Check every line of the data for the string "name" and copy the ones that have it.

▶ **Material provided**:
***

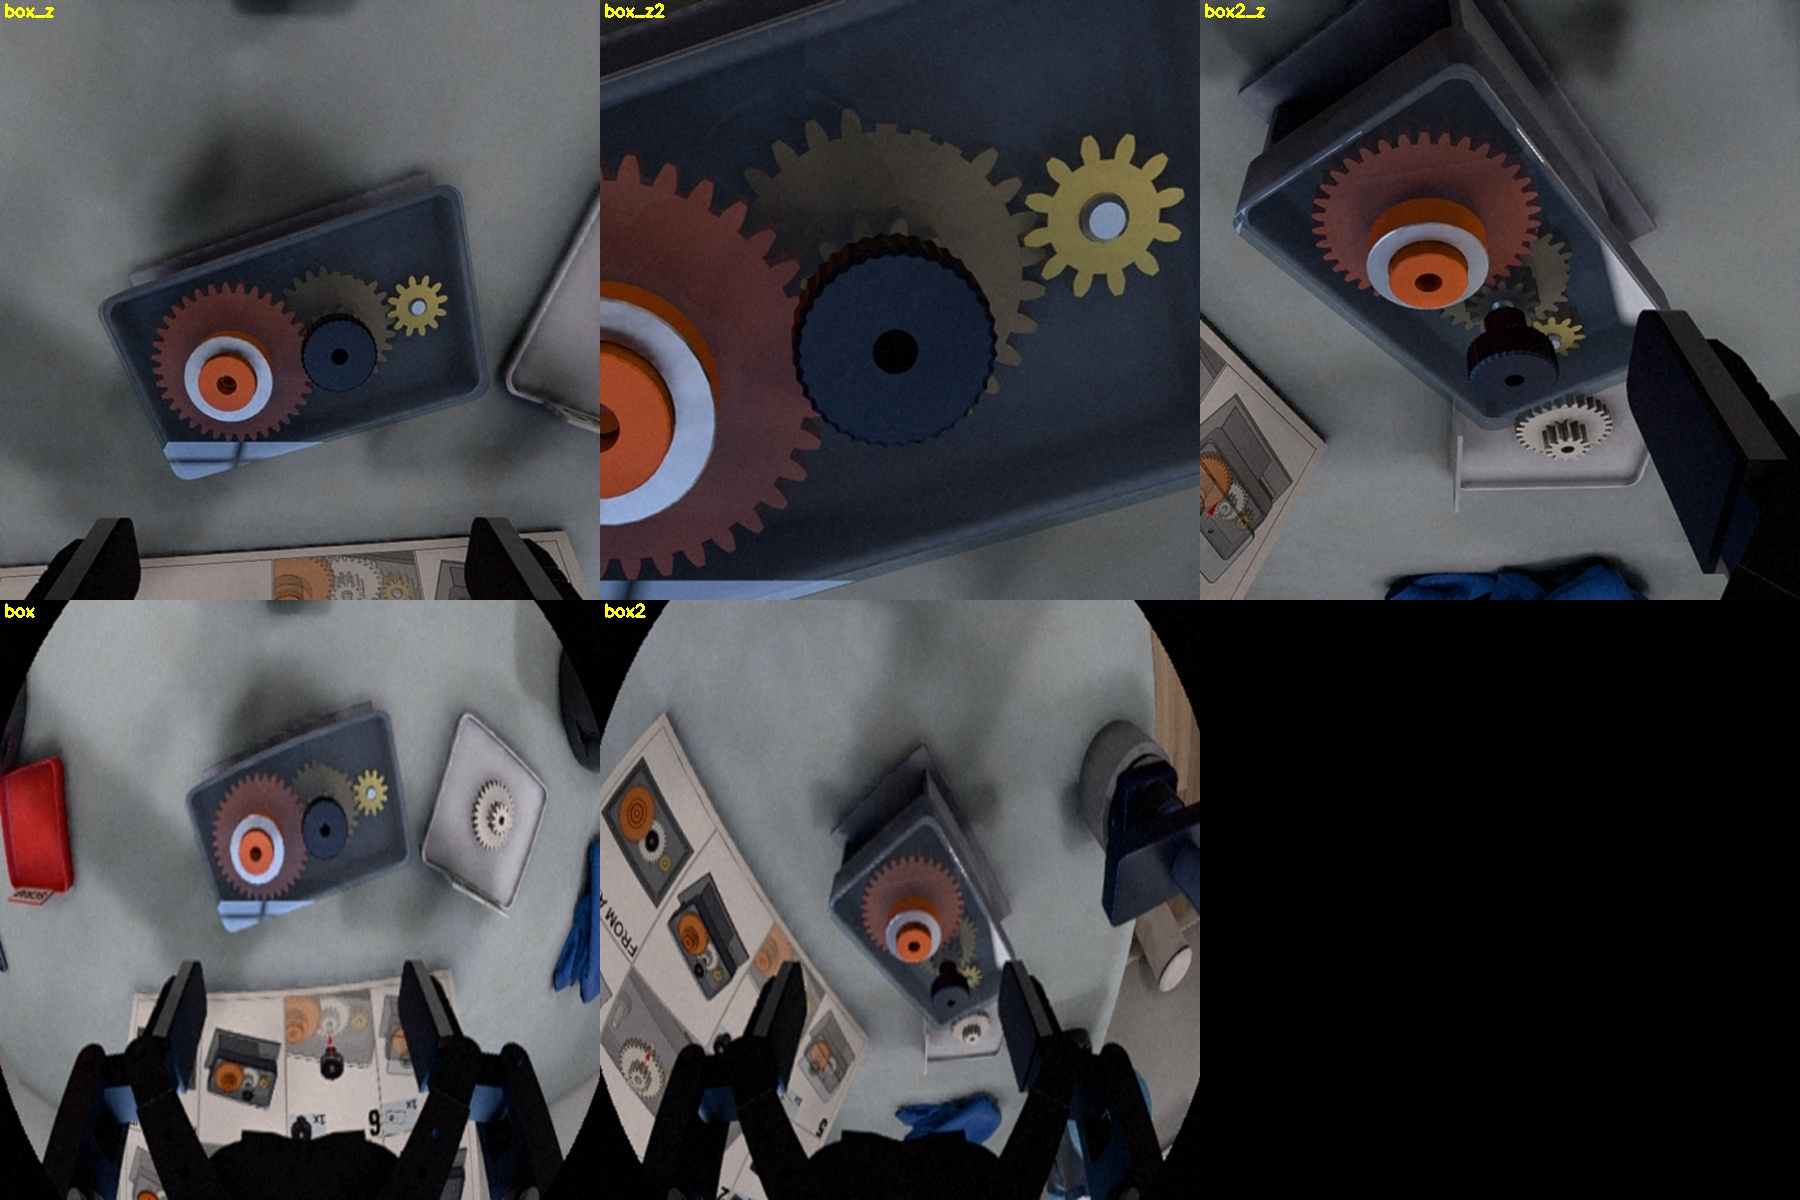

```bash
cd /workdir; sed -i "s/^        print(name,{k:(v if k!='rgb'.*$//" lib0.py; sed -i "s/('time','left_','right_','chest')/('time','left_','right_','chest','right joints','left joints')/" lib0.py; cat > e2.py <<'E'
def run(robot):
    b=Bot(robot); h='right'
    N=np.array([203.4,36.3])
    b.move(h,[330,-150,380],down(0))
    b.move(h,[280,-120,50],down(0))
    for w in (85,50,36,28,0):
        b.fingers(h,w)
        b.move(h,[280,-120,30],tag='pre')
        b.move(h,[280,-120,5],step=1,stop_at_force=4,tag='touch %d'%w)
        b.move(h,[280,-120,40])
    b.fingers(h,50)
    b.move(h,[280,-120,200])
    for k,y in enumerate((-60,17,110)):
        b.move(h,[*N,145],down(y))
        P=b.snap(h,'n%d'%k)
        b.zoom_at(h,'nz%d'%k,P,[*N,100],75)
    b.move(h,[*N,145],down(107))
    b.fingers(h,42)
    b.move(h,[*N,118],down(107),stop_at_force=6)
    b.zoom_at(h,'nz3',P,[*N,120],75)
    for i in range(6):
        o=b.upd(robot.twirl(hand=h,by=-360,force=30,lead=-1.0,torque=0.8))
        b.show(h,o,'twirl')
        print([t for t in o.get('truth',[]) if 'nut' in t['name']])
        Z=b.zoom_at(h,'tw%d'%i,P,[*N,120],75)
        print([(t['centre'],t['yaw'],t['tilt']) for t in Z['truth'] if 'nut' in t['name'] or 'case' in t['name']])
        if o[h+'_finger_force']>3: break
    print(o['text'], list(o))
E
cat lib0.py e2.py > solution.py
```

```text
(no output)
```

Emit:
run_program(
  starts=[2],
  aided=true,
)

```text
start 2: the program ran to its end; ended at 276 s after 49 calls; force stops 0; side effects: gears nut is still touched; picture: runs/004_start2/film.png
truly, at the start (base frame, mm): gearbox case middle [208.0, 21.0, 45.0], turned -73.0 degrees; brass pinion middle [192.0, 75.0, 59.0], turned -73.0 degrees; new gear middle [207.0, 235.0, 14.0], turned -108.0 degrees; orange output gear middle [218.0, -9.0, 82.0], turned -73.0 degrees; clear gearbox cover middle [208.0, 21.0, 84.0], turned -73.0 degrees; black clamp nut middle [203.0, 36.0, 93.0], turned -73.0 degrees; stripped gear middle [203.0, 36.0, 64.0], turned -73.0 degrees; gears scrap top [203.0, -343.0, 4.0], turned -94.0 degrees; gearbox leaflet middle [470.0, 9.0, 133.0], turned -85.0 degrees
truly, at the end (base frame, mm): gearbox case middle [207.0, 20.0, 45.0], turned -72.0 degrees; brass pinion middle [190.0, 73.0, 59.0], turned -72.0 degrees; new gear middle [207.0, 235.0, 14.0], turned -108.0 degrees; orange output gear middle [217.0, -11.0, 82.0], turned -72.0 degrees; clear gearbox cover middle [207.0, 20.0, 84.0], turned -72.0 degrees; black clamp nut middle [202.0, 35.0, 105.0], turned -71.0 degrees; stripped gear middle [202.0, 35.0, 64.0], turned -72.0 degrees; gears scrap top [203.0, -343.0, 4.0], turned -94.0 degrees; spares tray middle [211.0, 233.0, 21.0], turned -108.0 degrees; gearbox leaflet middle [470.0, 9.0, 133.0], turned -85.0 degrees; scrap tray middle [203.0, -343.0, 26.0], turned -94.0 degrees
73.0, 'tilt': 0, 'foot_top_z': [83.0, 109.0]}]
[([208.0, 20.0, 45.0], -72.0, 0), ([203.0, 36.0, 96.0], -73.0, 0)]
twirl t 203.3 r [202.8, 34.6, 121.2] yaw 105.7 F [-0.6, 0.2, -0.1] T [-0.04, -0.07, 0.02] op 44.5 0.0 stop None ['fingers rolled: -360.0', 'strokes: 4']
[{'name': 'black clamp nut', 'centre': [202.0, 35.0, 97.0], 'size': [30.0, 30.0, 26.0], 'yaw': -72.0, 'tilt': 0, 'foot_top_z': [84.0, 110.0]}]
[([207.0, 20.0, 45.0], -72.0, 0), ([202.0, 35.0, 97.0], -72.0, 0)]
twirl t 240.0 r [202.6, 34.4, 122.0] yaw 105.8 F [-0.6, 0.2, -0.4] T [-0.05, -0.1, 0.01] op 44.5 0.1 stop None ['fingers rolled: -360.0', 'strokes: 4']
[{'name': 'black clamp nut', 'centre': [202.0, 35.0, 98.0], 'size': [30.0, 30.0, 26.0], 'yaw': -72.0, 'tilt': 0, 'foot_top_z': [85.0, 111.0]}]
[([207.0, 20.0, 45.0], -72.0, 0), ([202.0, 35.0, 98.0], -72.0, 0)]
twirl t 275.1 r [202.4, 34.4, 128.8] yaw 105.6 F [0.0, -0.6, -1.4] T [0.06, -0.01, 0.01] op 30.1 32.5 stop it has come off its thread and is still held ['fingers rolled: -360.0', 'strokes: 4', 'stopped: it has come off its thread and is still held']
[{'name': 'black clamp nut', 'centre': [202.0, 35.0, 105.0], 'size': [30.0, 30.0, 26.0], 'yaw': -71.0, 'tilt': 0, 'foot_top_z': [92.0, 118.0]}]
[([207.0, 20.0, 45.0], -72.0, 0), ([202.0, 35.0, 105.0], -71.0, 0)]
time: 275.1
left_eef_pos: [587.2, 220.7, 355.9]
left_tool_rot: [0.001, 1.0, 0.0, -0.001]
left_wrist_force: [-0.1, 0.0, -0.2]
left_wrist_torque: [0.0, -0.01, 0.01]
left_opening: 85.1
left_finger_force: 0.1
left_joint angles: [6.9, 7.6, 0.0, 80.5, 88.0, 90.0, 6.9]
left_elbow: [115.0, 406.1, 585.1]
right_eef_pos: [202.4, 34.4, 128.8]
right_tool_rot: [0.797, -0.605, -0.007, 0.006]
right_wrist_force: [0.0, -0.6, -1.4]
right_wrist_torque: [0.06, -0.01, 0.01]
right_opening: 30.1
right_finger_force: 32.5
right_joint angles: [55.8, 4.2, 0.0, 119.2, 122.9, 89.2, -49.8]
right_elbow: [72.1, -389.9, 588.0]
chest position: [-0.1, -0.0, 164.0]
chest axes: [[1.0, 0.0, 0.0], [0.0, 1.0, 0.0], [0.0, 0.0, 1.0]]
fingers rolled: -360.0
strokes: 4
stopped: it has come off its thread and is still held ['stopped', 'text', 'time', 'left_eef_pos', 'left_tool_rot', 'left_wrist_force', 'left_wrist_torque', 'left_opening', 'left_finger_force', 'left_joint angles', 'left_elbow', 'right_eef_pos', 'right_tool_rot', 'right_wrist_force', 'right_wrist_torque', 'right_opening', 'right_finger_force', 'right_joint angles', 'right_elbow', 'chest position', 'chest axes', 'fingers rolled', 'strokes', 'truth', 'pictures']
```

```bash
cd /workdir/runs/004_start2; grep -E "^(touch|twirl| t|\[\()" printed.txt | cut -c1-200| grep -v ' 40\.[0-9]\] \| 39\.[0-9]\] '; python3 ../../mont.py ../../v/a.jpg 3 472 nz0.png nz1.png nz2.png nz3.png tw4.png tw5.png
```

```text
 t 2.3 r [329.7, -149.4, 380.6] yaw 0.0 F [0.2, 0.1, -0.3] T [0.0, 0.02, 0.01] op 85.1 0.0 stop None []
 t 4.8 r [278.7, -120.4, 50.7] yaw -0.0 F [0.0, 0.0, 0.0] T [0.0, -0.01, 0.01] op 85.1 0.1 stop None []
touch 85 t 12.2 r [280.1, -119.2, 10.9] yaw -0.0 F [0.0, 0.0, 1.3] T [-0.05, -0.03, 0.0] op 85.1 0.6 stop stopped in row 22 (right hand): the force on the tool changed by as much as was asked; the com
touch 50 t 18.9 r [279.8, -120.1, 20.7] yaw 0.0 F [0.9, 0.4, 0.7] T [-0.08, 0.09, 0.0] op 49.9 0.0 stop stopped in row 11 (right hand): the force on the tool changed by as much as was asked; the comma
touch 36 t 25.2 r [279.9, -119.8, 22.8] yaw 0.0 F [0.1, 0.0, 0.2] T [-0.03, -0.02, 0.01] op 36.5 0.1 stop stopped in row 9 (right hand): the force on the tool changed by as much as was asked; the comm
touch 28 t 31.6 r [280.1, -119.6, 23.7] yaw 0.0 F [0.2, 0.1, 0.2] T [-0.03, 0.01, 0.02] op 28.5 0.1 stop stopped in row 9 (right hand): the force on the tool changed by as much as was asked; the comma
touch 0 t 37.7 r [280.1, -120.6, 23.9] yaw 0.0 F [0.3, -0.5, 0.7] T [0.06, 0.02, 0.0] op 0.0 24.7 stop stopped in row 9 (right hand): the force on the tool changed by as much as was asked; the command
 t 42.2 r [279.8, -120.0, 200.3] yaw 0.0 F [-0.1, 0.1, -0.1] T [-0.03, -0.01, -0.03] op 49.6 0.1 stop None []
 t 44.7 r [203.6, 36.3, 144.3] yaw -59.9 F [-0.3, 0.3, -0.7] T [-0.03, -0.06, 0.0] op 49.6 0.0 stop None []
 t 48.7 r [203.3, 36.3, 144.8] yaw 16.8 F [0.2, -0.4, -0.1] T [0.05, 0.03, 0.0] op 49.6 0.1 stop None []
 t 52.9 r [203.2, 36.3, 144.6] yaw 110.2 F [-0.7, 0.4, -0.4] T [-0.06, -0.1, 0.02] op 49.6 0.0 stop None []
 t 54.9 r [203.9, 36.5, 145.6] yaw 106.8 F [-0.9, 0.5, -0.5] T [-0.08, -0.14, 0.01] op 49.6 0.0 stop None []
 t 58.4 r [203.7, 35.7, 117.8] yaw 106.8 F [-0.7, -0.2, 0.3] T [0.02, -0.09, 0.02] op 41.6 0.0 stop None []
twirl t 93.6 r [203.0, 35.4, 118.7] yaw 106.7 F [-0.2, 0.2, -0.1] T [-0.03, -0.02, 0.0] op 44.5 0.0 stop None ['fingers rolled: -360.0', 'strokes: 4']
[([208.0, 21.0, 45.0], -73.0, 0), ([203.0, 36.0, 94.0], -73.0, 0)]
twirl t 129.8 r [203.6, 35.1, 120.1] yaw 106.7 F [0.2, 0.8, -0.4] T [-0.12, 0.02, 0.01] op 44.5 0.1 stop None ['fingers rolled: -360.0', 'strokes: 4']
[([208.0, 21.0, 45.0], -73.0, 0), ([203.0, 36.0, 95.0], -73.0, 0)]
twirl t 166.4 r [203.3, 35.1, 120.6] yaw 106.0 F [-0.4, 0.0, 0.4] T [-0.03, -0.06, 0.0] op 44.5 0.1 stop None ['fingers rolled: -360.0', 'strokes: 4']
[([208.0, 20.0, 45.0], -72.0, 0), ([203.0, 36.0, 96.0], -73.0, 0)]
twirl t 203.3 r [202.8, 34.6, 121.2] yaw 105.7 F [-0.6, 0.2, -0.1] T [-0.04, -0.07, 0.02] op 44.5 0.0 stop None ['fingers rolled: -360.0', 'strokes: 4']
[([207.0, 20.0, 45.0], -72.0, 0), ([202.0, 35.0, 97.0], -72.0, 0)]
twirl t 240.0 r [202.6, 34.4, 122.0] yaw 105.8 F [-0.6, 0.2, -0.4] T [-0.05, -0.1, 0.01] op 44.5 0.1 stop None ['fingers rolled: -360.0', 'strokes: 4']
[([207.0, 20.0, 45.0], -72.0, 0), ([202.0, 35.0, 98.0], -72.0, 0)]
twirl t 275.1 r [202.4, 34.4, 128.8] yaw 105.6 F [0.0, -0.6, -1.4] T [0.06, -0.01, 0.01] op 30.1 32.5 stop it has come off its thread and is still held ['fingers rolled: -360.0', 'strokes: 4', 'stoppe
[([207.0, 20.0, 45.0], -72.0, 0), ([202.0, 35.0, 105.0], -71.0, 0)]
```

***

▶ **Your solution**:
cd /workdir; sed -i "s/^        print(name,{k:(v if k!='rgb'.*$//" lib0.py; sed -i "s/('time','left_','right_','chest')/('time','left_','right_','chest','right joints','left joints')/" lib0.py; cat > e2.py <<'E'
        print([t for t in o.get('truth',[]) if 'nut' in t['name']])
        print([(t['centre'],t['yaw'],t['tilt']) for t in Z['truth'] if 'nut' in t['name'] or 'case' in t['name']])
[{'name': 'black clamp nut', 'centre': [202.0, 35.0, 97.0], 'size': [30.0, 30.0, 26.0], 'yaw': -72.0, 'tilt': 0, 'foot_top_z': [84.0, 110.0]}]
[{'name': 'black clamp nut', 'centre': [202.0, 35.0, 98.0], 'size': [30.0, 30.0, 26.0], 'yaw': -72.0, 'tilt': 0, 'foot_top_z': [85.0, 111.0]}]
[{'name': 'black clamp nut', 'centre': [202.0, 35.0, 105.0], 'size': [30.0, 30.0, 26.0], 'yaw': -71.0, 'tilt': 0, 'foot_top_z': [92.0, 118.0]}]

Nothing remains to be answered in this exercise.